Амос, как обычно, в тот вечер лег рано. Хуфу сидел в гостиной перед телевизором, не отрываясь от любимого спортивного канала. Пышка дремала у него на коленях. Мы с Сейди, устав после трудного дня, сидели на наружной террасе, глядя на реку. Филип Македонский затаился в бассейне. Ничто не нарушало тишины, кроме отдаленного городского шума.
Я даже не понял, как это случилось: еще минуту назад мы были одни, а теперь вдруг возле перил ограждения стоял какой-то парень. Тощий, высокий, с всклокоченными волосами и бледной кожей, целиком одетый в черное, так что я мог бы принять его за священника, будь он постарше. На вид ему было лет шестнадцать. Хотя я никогда не видел его лица, мне почему-то показалось, что мы знакомы.
Сейди вскочила с такой прытью, что опрокинула свою порцию горохового супа. Интересно, почему в тарелке этот суп кажется таким густым, но при этом умудряется растечься по всему столу? Ужас.
– Анубис! – выпалила она.
Анубис? Я решил, что у нее крыша поехала. По мне, так этот парень ничем не напоминал оскаленного, истекающего слюной шакалоголового бога, с которым мы столкнулись в Стране Мертвых. Он шагнул вперед, и моя рука невольно потянулась к жезлу.
– Сейди, – сказал незнакомец, – и ты, Картер. Прошу вас, пойдемте со мной.
– Да, конечно, – отозвалась Сейди. Голос у нее был какой-то придушенный.
– Эй, погодите, – запротестовал я. – Куда это мы должны идти?
Анубис махнул рукой куда-то себе за спину, где тут же прямо в воздухе распахнулся дверной проем: пустой черный прямоугольник.
– Кое-кто хочет вас видеть.
Сейди бестрепетно приняла его протянутую руку и шагнула в темноту, не оставив мне иного выбора, кроме как последовать за ней.
Судный Зал заметно преобразился. В центре по-прежнему высились золотые весы, которые наконец-то удосужились починить. Из сумрака выступали все те же черные колонны. Но теперь я тоже мог видеть наложенную поверх фона голографическую проекцию реального мира: сейчас, правда, это было не старое кладбище, которое описывала Сейди, а просторная белая гостиная с высоким потолком и огромным панорамным окном. За двустворчатыми дверями виднелся широкий балкон, выходящий прямо на океан.

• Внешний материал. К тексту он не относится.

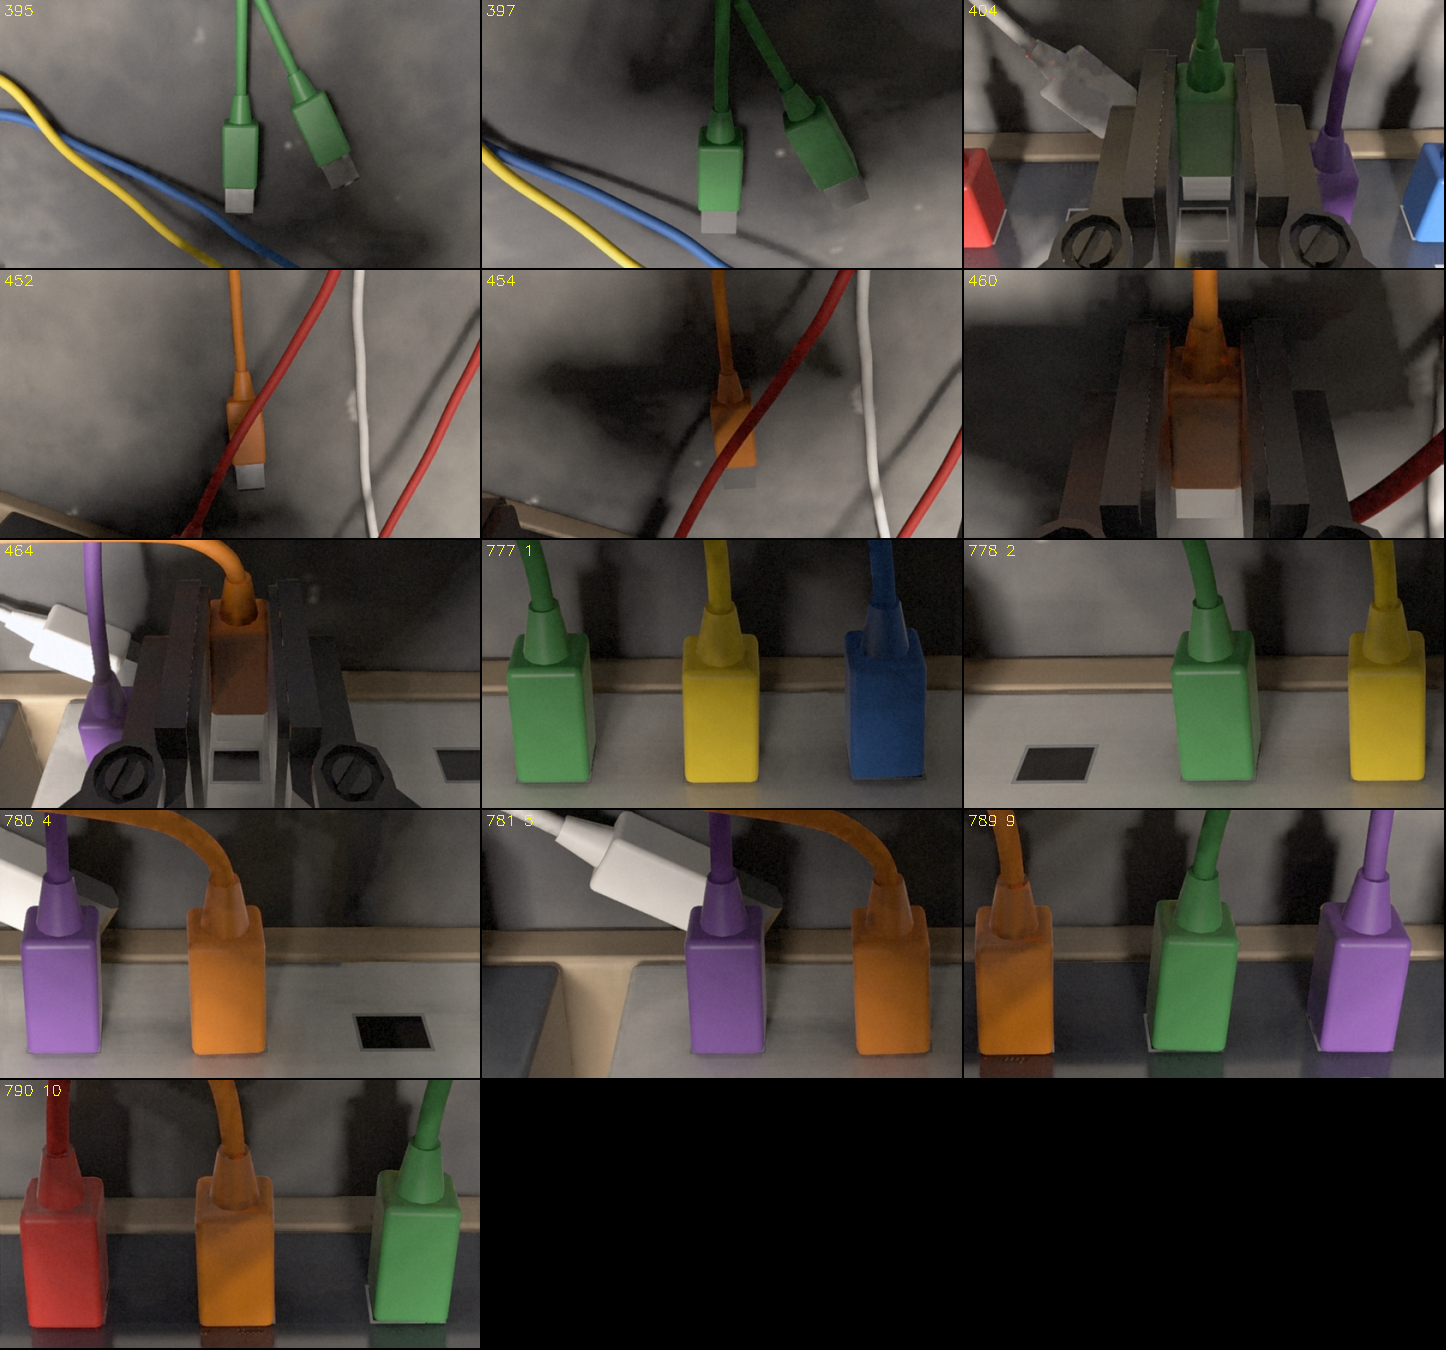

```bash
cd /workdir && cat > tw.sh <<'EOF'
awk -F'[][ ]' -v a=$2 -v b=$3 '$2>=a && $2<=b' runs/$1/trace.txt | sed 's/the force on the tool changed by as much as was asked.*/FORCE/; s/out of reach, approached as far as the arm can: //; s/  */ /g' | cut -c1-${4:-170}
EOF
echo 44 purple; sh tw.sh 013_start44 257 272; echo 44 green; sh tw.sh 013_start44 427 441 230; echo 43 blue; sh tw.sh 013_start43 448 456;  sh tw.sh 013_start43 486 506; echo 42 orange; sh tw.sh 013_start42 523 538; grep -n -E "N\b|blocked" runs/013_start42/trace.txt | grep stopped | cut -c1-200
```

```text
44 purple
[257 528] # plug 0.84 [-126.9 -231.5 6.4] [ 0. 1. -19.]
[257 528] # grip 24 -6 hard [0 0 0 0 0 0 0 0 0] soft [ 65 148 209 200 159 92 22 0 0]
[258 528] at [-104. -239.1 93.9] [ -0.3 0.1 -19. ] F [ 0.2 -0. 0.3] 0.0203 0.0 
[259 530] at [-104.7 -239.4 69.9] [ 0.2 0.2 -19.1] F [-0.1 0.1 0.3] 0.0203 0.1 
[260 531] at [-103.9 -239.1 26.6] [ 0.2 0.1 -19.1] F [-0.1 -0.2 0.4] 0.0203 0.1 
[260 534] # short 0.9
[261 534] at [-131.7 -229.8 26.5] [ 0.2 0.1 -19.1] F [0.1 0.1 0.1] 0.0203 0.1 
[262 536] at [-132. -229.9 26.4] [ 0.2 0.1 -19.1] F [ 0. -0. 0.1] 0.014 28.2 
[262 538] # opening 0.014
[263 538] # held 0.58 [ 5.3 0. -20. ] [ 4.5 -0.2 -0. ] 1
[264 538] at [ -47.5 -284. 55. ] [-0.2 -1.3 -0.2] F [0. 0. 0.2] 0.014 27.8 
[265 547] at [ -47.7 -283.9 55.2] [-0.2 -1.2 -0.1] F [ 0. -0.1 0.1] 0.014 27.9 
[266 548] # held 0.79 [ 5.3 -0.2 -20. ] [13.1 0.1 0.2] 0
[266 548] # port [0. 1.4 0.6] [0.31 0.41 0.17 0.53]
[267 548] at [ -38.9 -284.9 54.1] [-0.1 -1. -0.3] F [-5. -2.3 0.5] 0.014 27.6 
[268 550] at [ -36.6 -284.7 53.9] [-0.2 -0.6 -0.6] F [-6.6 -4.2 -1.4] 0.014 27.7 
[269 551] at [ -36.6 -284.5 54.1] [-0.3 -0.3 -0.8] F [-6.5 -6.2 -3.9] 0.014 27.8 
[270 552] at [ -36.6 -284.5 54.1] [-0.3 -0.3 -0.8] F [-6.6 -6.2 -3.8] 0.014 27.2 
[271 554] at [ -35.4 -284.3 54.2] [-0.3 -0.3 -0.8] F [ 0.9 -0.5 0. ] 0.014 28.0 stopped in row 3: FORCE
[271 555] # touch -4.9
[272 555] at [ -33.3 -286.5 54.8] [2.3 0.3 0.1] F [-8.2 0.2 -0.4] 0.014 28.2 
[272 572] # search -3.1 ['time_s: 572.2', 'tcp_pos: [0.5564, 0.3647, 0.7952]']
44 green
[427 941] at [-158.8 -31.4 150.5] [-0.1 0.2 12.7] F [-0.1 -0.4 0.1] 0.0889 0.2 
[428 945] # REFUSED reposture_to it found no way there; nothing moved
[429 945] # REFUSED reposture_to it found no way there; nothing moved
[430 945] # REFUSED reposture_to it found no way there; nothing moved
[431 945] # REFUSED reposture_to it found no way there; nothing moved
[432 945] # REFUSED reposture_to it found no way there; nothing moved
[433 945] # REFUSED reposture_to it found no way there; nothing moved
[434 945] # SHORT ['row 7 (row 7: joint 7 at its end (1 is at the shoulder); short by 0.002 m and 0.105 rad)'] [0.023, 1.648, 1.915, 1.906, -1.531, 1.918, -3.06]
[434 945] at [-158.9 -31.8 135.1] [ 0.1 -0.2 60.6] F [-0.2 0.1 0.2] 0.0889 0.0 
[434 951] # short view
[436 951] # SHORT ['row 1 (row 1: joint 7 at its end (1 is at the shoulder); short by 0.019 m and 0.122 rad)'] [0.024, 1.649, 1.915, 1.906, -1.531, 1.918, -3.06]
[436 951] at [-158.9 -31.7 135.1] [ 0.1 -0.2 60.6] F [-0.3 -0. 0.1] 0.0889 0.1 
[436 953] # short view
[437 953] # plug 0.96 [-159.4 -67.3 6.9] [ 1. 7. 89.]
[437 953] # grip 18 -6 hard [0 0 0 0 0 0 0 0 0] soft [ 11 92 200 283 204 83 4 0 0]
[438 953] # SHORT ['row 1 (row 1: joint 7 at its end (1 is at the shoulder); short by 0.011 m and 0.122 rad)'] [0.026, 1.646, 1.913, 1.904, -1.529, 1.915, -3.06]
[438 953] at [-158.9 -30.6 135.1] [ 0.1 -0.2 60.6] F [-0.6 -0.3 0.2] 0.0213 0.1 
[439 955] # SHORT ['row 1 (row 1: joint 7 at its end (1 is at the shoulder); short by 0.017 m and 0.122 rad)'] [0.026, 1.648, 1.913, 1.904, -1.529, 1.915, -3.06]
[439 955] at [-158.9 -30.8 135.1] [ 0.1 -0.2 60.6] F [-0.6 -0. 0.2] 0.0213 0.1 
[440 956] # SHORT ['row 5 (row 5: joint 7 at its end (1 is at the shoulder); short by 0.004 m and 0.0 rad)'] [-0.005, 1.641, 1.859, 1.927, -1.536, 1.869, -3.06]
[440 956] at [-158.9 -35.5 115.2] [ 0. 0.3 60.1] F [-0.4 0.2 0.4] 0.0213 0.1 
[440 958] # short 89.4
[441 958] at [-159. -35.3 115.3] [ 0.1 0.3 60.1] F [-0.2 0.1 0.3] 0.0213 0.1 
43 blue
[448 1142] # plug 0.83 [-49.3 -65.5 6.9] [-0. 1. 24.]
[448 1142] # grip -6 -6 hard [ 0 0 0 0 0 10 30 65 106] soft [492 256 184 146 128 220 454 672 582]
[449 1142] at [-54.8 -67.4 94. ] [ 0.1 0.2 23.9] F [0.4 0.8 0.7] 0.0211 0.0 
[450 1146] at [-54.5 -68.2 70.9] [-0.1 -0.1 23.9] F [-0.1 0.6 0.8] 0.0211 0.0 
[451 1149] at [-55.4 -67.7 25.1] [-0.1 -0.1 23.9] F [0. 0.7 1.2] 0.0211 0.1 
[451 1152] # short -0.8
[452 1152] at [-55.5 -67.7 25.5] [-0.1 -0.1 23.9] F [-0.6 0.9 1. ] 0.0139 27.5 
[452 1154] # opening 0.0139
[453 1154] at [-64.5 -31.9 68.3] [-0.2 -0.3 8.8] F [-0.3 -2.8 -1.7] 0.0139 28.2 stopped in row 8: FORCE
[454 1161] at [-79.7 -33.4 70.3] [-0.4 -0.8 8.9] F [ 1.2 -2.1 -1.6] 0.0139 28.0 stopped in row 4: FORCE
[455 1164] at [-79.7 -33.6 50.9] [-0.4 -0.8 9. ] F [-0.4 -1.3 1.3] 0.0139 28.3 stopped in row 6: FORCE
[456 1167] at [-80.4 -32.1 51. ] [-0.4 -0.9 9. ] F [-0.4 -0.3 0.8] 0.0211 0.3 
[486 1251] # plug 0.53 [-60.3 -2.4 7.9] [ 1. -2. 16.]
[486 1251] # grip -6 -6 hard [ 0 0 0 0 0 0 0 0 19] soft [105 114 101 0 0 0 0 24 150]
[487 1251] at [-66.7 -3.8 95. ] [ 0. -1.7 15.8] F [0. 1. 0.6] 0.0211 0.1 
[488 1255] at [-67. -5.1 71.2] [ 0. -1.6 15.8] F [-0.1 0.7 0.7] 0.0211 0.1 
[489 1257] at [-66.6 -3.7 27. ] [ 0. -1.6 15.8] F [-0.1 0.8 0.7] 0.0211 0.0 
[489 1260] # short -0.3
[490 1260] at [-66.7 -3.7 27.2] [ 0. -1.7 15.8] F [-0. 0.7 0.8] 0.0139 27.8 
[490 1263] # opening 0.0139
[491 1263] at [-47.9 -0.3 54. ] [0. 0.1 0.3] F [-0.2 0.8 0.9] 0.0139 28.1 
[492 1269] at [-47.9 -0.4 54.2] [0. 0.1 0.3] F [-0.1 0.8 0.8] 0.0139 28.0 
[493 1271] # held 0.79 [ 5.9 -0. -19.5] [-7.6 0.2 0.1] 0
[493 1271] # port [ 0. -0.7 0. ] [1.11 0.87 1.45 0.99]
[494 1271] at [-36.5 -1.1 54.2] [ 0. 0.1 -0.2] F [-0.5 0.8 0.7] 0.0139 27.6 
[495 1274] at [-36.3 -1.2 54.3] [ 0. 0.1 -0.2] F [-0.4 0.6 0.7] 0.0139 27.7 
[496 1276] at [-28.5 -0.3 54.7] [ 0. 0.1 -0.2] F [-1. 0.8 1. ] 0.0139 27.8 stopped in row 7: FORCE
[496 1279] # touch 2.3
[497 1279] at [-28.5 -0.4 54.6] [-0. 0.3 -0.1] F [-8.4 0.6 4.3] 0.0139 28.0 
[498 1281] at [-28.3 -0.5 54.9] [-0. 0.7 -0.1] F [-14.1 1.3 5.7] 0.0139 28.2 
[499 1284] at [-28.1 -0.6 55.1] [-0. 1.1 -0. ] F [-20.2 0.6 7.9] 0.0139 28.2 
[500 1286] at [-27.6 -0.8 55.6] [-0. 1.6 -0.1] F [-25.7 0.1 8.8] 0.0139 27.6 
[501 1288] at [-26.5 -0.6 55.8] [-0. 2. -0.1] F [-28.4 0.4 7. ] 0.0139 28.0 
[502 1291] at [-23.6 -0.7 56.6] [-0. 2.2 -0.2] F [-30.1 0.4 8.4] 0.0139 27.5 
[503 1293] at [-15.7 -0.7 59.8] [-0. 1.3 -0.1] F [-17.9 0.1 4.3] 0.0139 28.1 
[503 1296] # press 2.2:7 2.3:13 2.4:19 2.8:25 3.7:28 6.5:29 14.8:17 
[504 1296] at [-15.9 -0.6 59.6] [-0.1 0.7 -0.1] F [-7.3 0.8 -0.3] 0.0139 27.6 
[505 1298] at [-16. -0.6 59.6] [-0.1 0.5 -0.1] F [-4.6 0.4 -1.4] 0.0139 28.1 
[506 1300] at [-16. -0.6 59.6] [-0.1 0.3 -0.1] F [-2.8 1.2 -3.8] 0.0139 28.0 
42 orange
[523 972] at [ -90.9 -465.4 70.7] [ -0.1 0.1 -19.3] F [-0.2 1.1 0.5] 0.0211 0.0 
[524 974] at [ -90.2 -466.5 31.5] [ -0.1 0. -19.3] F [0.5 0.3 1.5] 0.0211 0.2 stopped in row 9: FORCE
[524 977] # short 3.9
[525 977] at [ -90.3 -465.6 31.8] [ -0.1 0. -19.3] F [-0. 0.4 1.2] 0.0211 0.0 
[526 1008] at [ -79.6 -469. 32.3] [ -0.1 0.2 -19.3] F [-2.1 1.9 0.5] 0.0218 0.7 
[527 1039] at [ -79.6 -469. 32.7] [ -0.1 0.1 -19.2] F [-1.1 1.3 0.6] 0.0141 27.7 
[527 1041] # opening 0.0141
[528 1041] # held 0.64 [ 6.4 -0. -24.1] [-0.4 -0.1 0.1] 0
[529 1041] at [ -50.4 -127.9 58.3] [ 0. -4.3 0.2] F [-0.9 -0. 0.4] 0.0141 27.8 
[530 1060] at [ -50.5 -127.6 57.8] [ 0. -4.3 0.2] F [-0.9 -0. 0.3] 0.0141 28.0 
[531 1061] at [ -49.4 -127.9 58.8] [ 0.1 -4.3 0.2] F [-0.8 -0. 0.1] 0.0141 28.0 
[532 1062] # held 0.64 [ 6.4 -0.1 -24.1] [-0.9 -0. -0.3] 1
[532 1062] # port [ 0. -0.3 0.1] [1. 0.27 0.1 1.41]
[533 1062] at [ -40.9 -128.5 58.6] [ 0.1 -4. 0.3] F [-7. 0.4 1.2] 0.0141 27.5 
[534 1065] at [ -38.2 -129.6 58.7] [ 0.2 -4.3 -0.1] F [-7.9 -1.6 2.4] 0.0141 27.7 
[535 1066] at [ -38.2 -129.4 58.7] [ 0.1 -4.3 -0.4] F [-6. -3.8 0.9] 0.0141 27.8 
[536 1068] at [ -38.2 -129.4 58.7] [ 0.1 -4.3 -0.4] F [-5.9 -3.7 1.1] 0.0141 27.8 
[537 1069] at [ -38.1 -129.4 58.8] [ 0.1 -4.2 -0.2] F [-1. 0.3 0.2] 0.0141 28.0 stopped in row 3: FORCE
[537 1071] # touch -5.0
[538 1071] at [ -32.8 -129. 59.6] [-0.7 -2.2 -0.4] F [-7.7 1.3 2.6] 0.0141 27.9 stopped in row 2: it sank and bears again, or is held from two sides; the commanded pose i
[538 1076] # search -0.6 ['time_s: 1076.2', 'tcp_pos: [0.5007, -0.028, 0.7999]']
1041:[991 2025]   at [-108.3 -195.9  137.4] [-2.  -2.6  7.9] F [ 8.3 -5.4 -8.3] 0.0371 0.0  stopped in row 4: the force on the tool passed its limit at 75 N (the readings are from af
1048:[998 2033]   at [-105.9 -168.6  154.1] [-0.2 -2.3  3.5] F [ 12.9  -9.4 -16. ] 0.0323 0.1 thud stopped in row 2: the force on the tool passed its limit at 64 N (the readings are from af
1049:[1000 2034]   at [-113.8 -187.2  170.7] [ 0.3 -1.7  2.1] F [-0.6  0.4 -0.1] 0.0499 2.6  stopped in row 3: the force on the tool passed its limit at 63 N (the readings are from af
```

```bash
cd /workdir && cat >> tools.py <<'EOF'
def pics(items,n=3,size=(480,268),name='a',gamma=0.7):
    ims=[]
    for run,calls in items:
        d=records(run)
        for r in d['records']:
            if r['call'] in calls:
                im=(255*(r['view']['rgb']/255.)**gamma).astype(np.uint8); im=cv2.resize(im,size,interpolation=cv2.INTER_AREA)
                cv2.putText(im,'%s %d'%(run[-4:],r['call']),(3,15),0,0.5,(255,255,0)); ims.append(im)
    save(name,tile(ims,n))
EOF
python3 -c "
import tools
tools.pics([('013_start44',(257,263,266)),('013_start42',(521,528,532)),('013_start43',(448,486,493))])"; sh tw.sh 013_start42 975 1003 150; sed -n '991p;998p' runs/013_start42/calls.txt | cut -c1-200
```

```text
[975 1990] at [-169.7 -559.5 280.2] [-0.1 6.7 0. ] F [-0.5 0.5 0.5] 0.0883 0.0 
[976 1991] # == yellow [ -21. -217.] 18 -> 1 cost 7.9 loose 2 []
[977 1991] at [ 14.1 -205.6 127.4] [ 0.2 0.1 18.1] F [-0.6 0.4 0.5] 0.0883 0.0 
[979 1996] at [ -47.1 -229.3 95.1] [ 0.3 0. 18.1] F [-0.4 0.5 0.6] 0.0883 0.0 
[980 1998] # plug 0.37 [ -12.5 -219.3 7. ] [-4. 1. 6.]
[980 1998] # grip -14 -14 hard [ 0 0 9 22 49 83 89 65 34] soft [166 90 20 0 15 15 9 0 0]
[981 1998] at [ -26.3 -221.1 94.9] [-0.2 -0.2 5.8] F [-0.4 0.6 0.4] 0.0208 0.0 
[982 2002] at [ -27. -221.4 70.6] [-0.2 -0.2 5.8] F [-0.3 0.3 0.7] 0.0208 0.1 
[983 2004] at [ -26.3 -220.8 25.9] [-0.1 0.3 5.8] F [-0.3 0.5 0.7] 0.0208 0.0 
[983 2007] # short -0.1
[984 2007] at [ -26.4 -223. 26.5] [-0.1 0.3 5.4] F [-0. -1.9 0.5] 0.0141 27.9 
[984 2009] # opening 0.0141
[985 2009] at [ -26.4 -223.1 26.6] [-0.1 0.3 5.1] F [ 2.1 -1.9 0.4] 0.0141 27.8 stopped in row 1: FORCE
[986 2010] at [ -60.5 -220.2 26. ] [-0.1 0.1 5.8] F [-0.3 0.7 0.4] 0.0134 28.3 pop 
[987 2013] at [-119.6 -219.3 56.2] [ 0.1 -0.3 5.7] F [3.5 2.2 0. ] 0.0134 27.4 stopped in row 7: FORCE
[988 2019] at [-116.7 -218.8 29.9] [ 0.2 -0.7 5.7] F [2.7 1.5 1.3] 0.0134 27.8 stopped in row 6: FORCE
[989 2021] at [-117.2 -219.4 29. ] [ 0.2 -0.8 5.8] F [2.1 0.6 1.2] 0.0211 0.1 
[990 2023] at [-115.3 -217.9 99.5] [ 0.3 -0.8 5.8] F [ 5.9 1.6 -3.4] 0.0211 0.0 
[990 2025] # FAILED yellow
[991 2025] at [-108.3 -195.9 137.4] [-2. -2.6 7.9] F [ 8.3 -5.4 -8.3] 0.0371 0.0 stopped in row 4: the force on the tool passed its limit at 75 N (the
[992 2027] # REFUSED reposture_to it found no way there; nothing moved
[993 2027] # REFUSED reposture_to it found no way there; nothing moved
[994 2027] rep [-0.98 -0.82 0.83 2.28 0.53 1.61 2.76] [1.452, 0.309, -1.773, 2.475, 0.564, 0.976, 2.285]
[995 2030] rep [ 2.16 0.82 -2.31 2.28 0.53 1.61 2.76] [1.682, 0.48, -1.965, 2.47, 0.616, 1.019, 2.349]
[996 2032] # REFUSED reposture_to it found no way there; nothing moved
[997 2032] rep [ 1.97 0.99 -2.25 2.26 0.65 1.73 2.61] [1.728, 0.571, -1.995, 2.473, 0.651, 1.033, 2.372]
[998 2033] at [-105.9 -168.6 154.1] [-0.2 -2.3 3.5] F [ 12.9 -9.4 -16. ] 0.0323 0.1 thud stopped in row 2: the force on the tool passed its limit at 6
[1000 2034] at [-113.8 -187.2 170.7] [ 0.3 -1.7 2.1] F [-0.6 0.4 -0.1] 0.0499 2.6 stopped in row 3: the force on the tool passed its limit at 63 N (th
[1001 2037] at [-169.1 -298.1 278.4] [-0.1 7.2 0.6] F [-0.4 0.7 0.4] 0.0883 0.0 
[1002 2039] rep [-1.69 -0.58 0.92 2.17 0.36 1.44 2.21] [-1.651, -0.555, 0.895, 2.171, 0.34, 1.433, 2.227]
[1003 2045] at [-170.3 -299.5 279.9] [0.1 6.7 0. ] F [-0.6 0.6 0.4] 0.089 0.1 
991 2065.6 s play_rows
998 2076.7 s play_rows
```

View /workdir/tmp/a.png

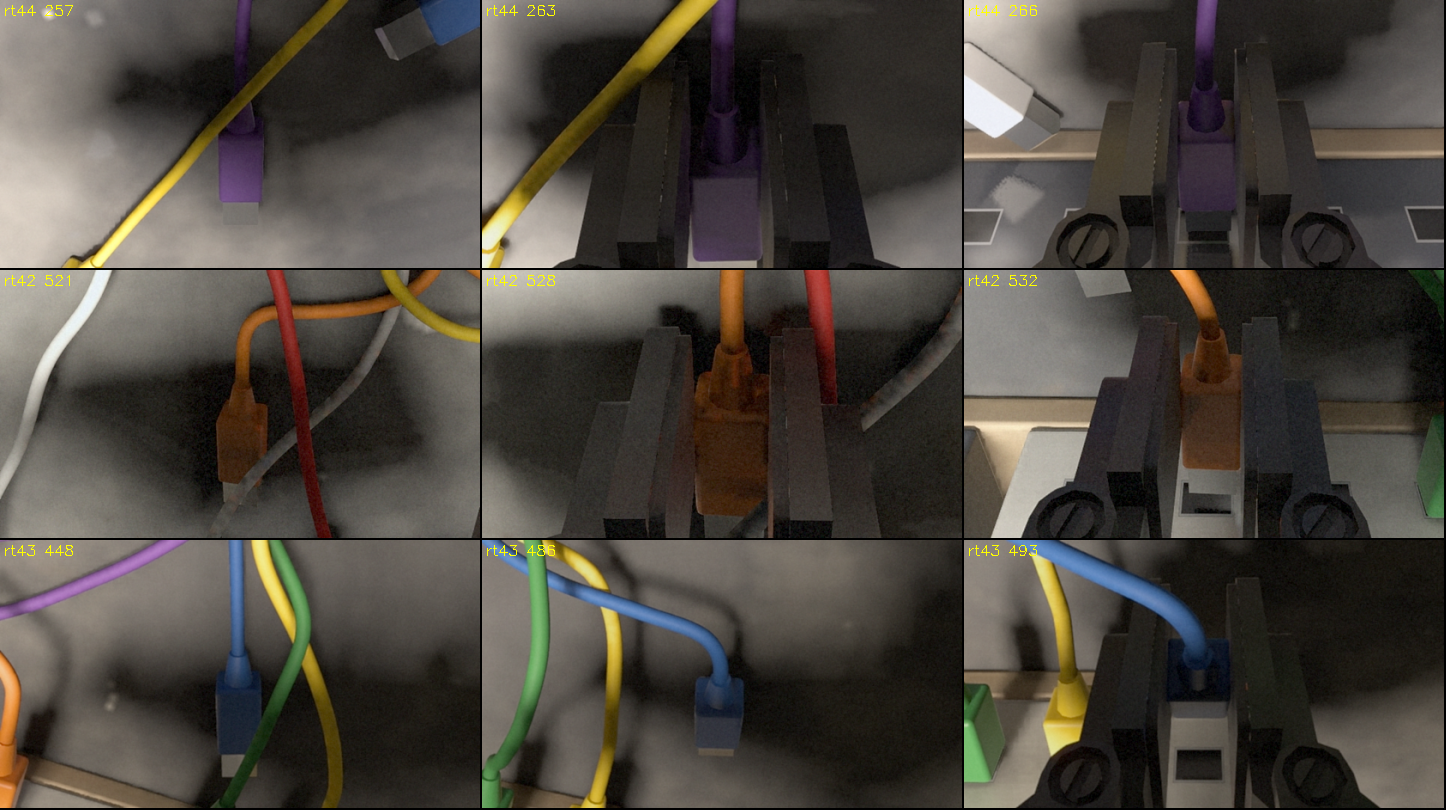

Я просто онемел. По ошеломленному лицу Сейди легко было догадаться, что она тоже сразу узнала это место: наш дом в Лос-Анджелесе – последнее место, где мы жили всей семьей.
– Судный Зал – очень отзывчивое место, – произнес знакомый голос. – Он воспроизводит самые яркие воспоминания.
Только тут я заметил, что трон больше не пустует. Теперь на нем сидел… наш отец. А у его ног верным псом свернулась Амат-Пожирательница.
Я чуть не бросился к нему с радостными воплями, но что-то меня удержало. На первый взгляд папа выглядел как всегда: длинное коричневое пальто, слегка помятый костюм, пыльные ботинки. Голова недавно побрита, бородка аккуратно подстрижена. И глаза у него сияли: именно так он смотрел на меня, когда испытывал за меня гордость.
Но весь его образ как-то странно мерцал… и постепенно до меня дошло, что он тоже существует одновременно в двух мирах, как и весь этот зал. Я изо всех сил напрягся, сконцентрировался, и мои глаза пронизали более глубокий слой Дуата.
Папа сидел на прежнем месте, только теперь он как будто прибавил в росте, и сложение его казалось более могучим. На нем был наряд и украшения египетского фараона, а его кожа была глубокого синего оттенка, как у открытого океана.
Анубис спокойно подошел и встал с ним рядом, а мы с Сейди все еще медлили.
– Ну что же вы, – улыбнулся отец. – Подойдите ко мне. Я не кусаюсь.
Амат-Пожирательница встретила наше приближение угрожающим ворчанием, но папа ласково погладил ее по уродливой крокодильей голове, и зверюга успокоилась.